Even in a presentation, that for the mens’ fall/winter 2013-14 collection staged in Milan on 13 January 2013, Ports 1961’s designer Ian Hylton and creative director Fiona Cibani unleashed their imaginations to tell a powerful story, with black and white videos depicting a sculpture of Yury Gagarin by Pavel Bondarenko.
It’s as if Hylton is saying, we can all be heroes. You just need that little touch of courage, enough to transform an ordinary man into something else, like Clark Kent and Superman. At least, that’s what the glasses were saying, heavy acetate-rimmed glasses that spoke of ordinary men ready to become something else.

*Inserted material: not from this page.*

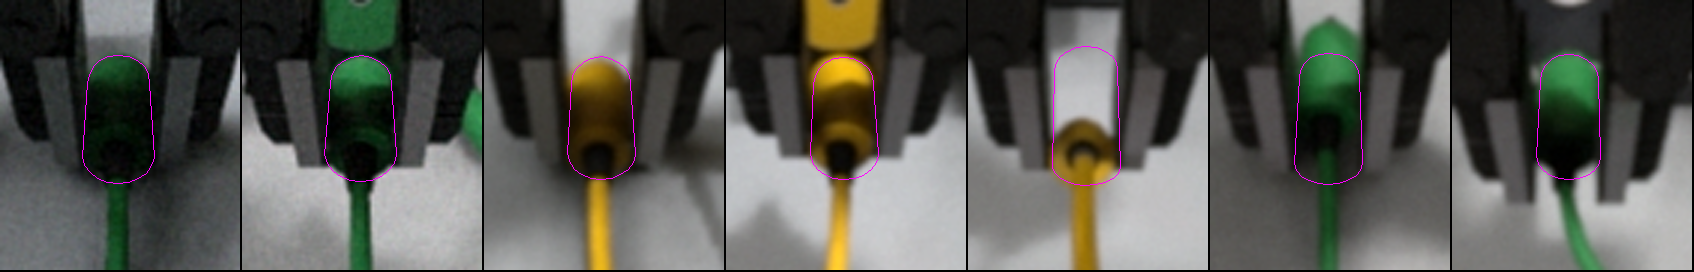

The colours are grey and black, with accents in light bordeaux, light blue, and light green. Overcoats and bomber jackets are cadenced into squares and rectangles reminiscent of armour or a spacesuit, creating a contrast with the softness of the fabric. Tailoring is tight and taut, very male, for men who know where they are going, and who are capable of an occasional foray into decorative luxury, as in a fur lapel on a grey overcoat. The sculptured lines are contrasted with the voluptuously bright colour. The overall impression is that of people who are about to set off on a journey, as shown by the large, practical bag. Hylton himself said, “Ports customers travel a lot, and they know the world. Our man is fashionable. The Ports 1961 collection was designed for the executive, the athlete, the traveller in every man. A Ports man is self-assured and wants to look his best. He wants quality first of all.”
All the classic garment types are reworked in the collection by Hylton and Cibani: trench coats, Chesterfields, Harringtons and duffle coats are given sophisticated details and quality materials. Shoes are tough and chunky, with mocassins featuring five-layer soles and oversize kilt fringes on the uppers.